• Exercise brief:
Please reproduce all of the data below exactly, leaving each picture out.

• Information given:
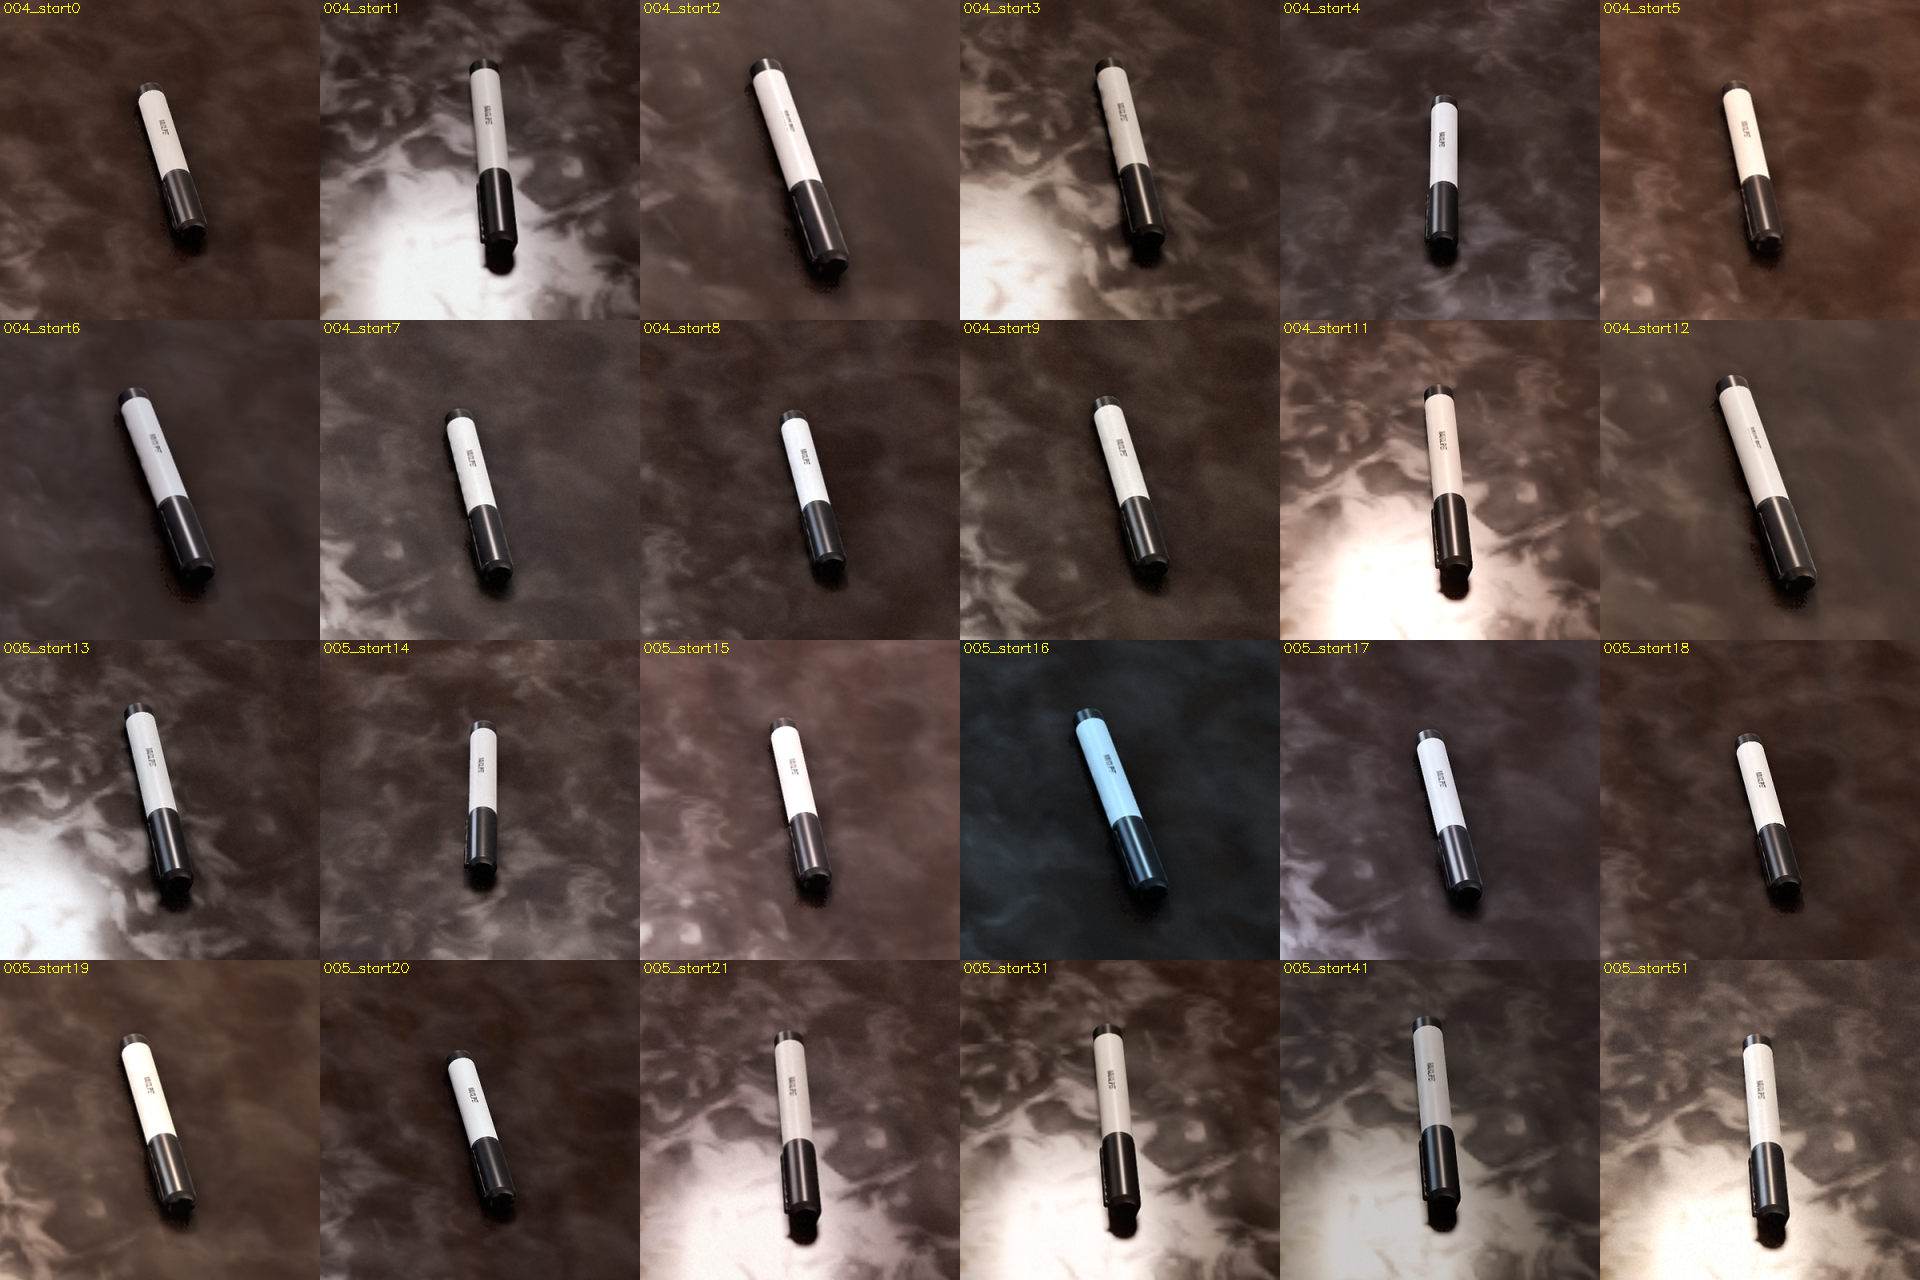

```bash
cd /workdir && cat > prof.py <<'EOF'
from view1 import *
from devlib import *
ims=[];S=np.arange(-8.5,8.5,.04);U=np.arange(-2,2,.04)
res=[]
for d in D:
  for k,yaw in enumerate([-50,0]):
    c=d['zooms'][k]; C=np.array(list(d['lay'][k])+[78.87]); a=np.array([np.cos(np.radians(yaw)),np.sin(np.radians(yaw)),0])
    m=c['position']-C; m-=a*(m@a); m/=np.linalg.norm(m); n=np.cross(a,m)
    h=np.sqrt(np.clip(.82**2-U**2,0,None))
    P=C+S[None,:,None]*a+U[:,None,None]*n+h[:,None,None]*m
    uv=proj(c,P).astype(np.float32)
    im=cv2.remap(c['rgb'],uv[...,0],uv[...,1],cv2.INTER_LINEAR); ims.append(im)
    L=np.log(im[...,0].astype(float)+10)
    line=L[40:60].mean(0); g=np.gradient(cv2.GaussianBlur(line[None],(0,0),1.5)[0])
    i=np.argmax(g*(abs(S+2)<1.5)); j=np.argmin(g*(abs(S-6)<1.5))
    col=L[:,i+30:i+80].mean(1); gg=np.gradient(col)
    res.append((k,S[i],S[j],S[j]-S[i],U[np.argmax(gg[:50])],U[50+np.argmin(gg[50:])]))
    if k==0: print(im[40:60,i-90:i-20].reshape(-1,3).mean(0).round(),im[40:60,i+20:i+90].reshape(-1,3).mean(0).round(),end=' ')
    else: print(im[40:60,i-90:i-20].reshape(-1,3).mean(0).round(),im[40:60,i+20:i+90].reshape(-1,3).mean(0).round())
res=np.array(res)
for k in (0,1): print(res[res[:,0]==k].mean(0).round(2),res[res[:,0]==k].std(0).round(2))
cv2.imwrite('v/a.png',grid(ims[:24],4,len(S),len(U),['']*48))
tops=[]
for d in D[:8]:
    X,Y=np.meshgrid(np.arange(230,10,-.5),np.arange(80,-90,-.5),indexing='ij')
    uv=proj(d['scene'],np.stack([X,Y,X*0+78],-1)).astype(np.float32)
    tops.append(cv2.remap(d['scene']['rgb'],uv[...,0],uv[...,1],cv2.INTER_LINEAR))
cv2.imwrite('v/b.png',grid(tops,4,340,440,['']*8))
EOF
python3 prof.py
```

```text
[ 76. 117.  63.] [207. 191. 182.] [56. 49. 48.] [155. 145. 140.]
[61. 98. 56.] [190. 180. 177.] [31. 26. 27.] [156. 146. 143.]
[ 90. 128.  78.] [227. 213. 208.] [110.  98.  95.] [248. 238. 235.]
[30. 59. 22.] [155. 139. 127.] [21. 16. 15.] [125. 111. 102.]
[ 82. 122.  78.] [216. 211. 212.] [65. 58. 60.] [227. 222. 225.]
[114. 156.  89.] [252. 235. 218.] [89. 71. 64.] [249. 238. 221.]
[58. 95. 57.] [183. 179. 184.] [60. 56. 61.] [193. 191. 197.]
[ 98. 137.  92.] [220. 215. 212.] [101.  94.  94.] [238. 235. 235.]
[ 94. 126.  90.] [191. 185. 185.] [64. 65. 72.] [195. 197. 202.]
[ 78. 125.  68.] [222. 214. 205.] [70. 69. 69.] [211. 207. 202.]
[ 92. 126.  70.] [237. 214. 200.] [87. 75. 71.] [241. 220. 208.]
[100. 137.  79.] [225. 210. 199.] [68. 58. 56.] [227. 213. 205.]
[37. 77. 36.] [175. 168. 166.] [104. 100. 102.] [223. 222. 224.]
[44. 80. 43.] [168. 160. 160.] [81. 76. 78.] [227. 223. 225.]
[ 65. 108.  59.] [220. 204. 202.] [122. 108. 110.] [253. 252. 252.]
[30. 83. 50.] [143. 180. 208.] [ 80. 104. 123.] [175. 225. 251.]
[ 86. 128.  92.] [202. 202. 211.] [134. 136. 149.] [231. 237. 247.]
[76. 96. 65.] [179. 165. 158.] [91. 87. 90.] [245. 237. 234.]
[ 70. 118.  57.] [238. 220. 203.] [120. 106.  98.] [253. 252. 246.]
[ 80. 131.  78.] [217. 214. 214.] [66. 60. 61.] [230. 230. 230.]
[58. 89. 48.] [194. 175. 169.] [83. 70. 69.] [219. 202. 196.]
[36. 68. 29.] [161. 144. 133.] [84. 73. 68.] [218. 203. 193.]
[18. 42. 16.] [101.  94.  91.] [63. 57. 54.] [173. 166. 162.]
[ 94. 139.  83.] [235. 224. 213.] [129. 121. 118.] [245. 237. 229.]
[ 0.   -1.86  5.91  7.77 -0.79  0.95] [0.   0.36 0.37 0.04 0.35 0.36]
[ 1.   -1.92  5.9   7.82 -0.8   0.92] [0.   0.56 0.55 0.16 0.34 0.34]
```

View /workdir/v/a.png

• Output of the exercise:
```bash
cd /workdir && cat > prof.py <<'EOF'
from view1 import *
from devlib import *
ims=[];S=np.arange(-8.5,8.5,.04);U=np.arange(-2,2,.04)
res=[]
for d in D:
  for k,yaw in enumerate([-50,0]):
    c=d['zooms'][k]; C=np.array(list(d['lay'][k])+[78.87]); a=np.array([np.cos(np.radians(yaw)),np.sin(np.radians(yaw)),0])
    m=c['position']-C; m-=a*(m@a); m/=np.linalg.norm(m); n=np.cross(a,m)
    h=np.sqrt(np.clip(.82**2-U**2,0,None))
    P=C+S[None,:,None]*a+U[:,None,None]*n+h[:,None,None]*m
    uv=proj(c,P).astype(np.float32)
    im=cv2.remap(c['rgb'],uv[...,0],uv[...,1],cv2.INTER_LINEAR); ims.append(im)
    L=np.log(im[...,0].astype(float)+10)
    line=L[40:60].mean(0); g=np.gradient(cv2.GaussianBlur(line[None],(0,0),1.5)[0])
    i=np.argmax(g*(abs(S+2)<1.5)); j=np.argmin(g*(abs(S-6)<1.5))
    col=L[:,i+30:i+80].mean(1); gg=np.gradient(col)
    res.append((k,S[i],S[j],S[j]-S[i],U[np.argmax(gg[:50])],U[50+np.argmin(gg[50:])]))
    if k==0: print(im[40:60,i-90:i-20].reshape(-1,3).mean(0).round(),im[40:60,i+20:i+90].reshape(-1,3).mean(0).round(),end=' ')
    else: print(im[40:60,i-90:i-20].reshape(-1,3).mean(0).round(),im[40:60,i+20:i+90].reshape(-1,3).mean(0).round())
res=np.array(res)
for k in (0,1): print(res[res[:,0]==k].mean(0).round(2),res[res[:,0]==k].std(0).round(2))
cv2.imwrite('v/a.png',grid(ims[:24],4,len(S),len(U),['']*48))
tops=[]
for d in D[:8]:
    X,Y=np.meshgrid(np.arange(230,10,-.5),np.arange(80,-90,-.5),indexing='ij')
    uv=proj(d['scene'],np.stack([X,Y,X*0+78],-1)).astype(np.float32)
    tops.append(cv2.remap(d['scene']['rgb'],uv[...,0],uv[...,1],cv2.INTER_LINEAR))
cv2.imwrite('v/b.png',grid(tops,4,340,440,['']*8))
EOF
python3 prof.py
```

```text
[ 76. 117.  63.] [207. 191. 182.] [56. 49. 48.] [155. 145. 140.]
[61. 98. 56.] [190. 180. 177.] [31. 26. 27.] [156. 146. 143.]
[ 90. 128.  78.] [227. 213. 208.] [110.  98.  95.] [248. 238. 235.]
[30. 59. 22.] [155. 139. 127.] [21. 16. 15.] [125. 111. 102.]
[ 82. 122.  78.] [216. 211. 212.] [65. 58. 60.] [227. 222. 225.]
[114. 156.  89.] [252. 235. 218.] [89. 71. 64.] [249. 238. 221.]
[58. 95. 57.] [183. 179. 184.] [60. 56. 61.] [193. 191. 197.]
[ 98. 137.  92.] [220. 215. 212.] [101.  94.  94.] [238. 235. 235.]
[ 94. 126.  90.] [191. 185. 185.] [64. 65. 72.] [195. 197. 202.]
[ 78. 125.  68.] [222. 214. 205.] [70. 69. 69.] [211. 207. 202.]
[ 92. 126.  70.] [237. 214. 200.] [87. 75. 71.] [241. 220. 208.]
[100. 137.  79.] [225. 210. 199.] [68. 58. 56.] [227. 213. 205.]
[37. 77. 36.] [175. 168. 166.] [104. 100. 102.] [223. 222. 224.]
[44. 80. 43.] [168. 160. 160.] [81. 76. 78.] [227. 223. 225.]
[ 65. 108.  59.] [220. 204. 202.] [122. 108. 110.] [253. 252. 252.]
[30. 83. 50.] [143. 180. 208.] [ 80. 104. 123.] [175. 225. 251.]
[ 86. 128.  92.] [202. 202. 211.] [134. 136. 149.] [231. 237. 247.]
[76. 96. 65.] [179. 165. 158.] [91. 87. 90.] [245. 237. 234.]
[ 70. 118.  57.] [238. 220. 203.] [120. 106.  98.] [253. 252. 246.]
[ 80. 131.  78.] [217. 214. 214.] [66. 60. 61.] [230. 230. 230.]
[58. 89. 48.] [194. 175. 169.] [83. 70. 69.] [219. 202. 196.]
[36. 68. 29.] [161. 144. 133.] [84. 73. 68.] [218. 203. 193.]
[18. 42. 16.] [101.  94.  91.] [63. 57. 54.] [173. 166. 162.]
[ 94. 139.  83.] [235. 224. 213.] [129. 121. 118.] [245. 237. 229.]
[ 0.   -1.86  5.91  7.77 -0.79  0.95] [0.   0.36 0.37 0.04 0.35 0.36]
[ 1.   -1.92  5.9   7.82 -0.8   0.92] [0.   0.56 0.55 0.16 0.34 0.34]
```

View /workdir/v/a.png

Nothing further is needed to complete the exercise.